Friday, April 18, 2008

Stack vs Recursion

When reading about stacks or recursion, I found lots of people saying that recursion can be simulated using stacks. I knew this was true but never actually tried to convert a recursive code to one using stacks before, well, until today. I found this problem talking about a language that has some kind of regular expression, they gave you the language rules and you them will be given a sentence to check if it's valid or not. First of all, I wrote a recursive code. It was the first thing I thought of, then, having received Wrong Answer for that, I decided to code it again from scratch. I then had the idea of making it using stacks as a replacement of the recursive function. The main idea was something like: having a string of letters push them all in the stack until you find a combination of letters that can be replaced by other simpler combination of letters, so replace them and continue doing this process until you can't make it any simpler.
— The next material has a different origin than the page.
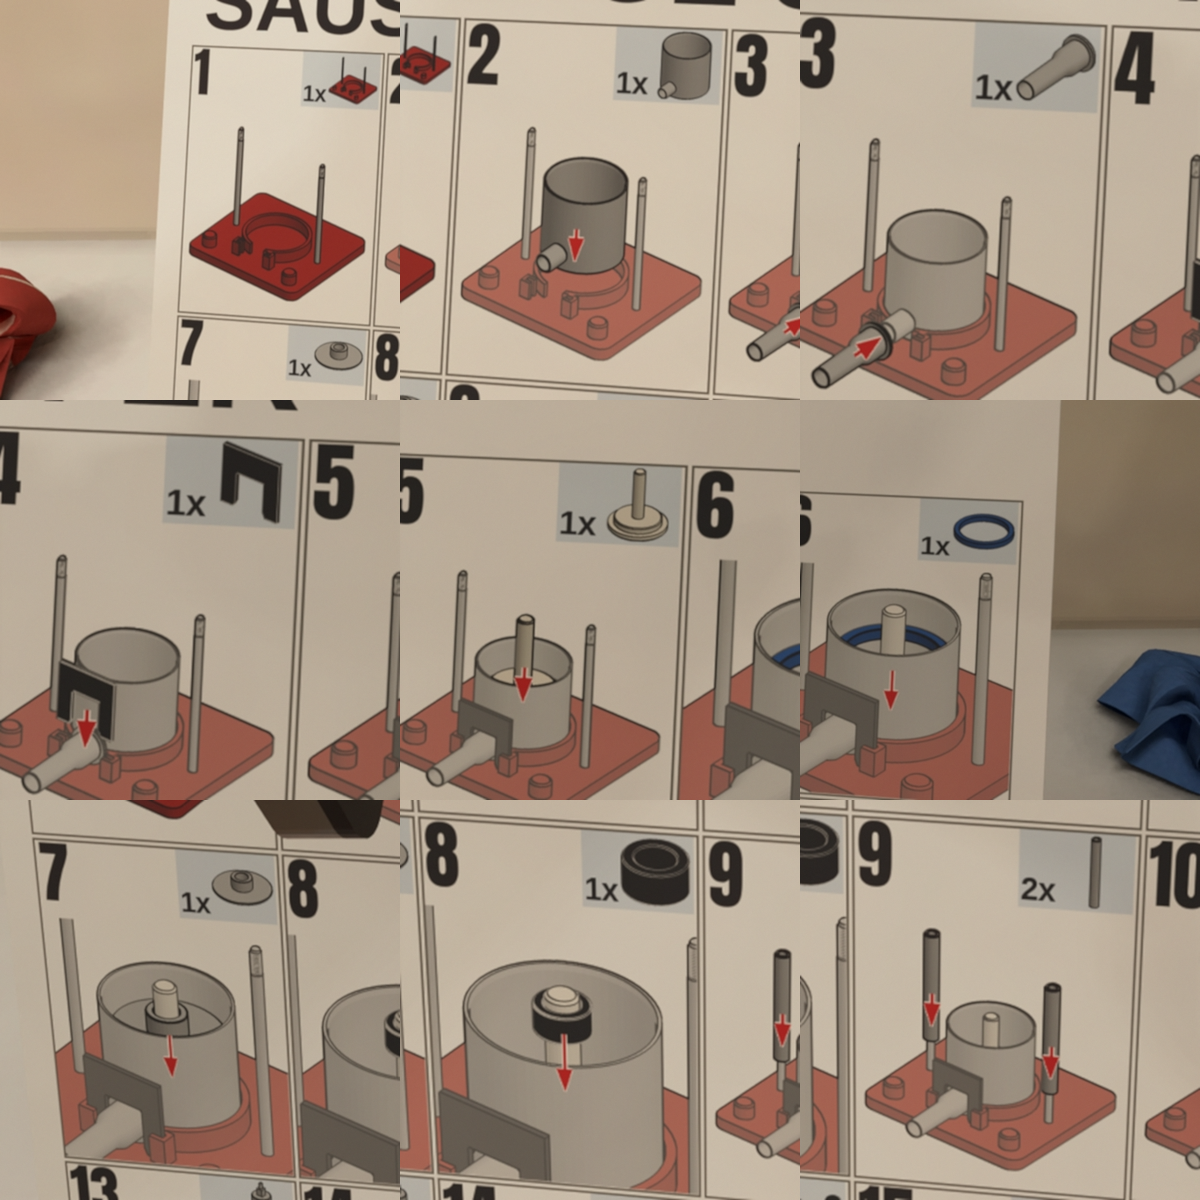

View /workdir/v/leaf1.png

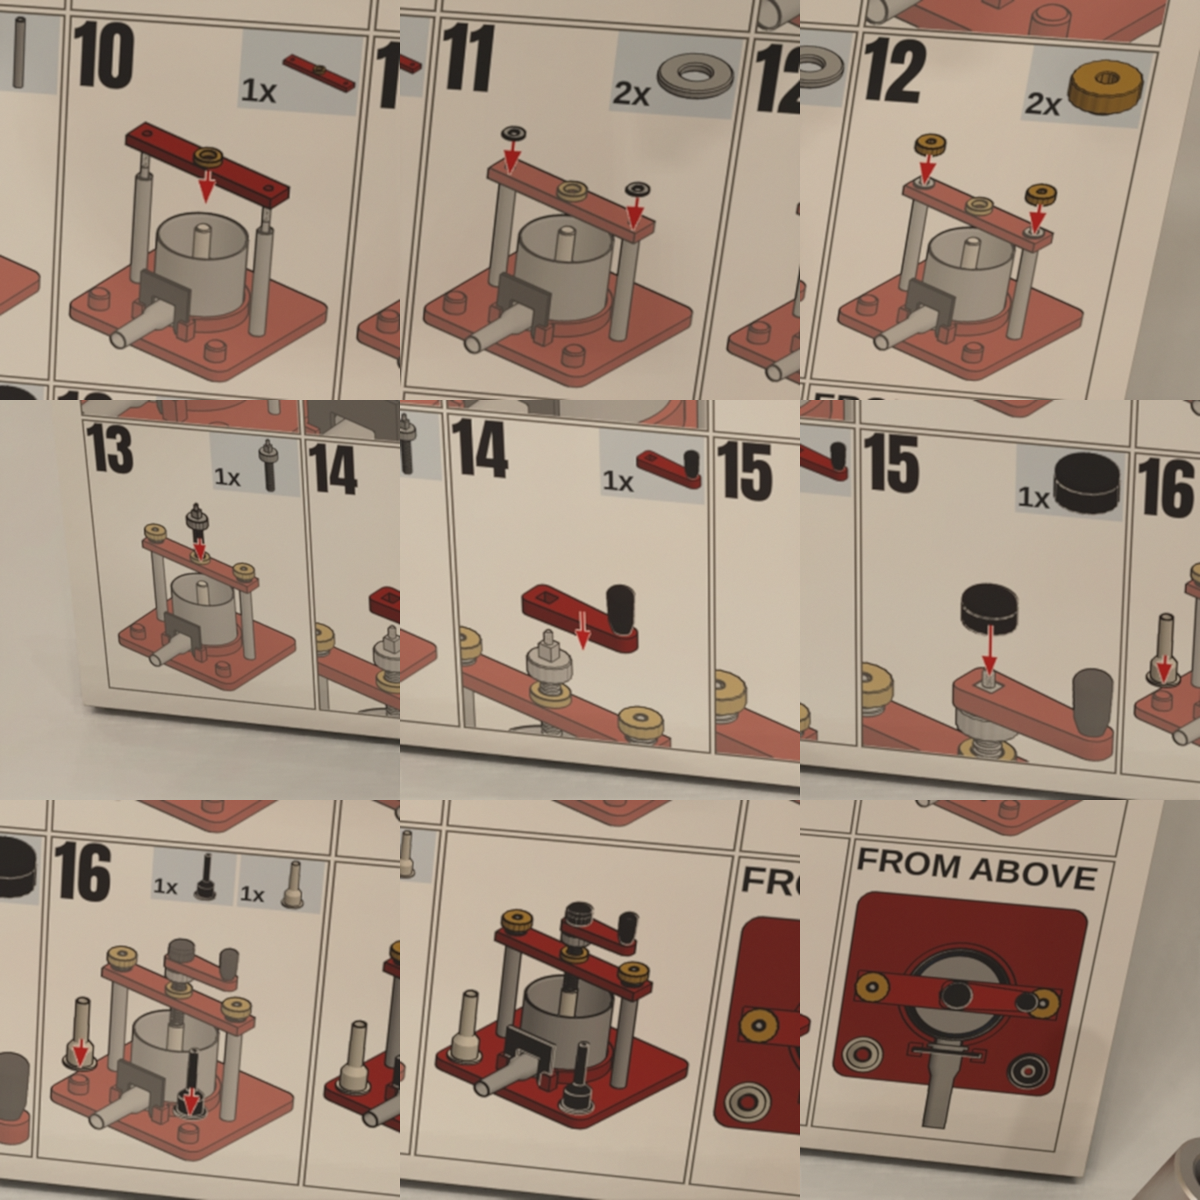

The code looks something like:

//s & s2 are stacks, str is a string
s = Sentence(str);
temp = ToString(s);
s2 = Sentence(temp);
while(s != s2)//can't make the sentence any simpler
{
s = s2;
temp = ToString(s);
s2 = Sentence(temp);
}

The code in Sentence() iterates on the string str passed to it (and oush it in the stack) and whenever it encounters a combination that can get simpler it just pop it from the stack and push the simpler equivalent one. Then back to the main(), I convert it to string to process on it again. I just discovered that I can do so without using a stack and by just using a string. It will save the time of ToString() function, but for me, it's more understandable this way.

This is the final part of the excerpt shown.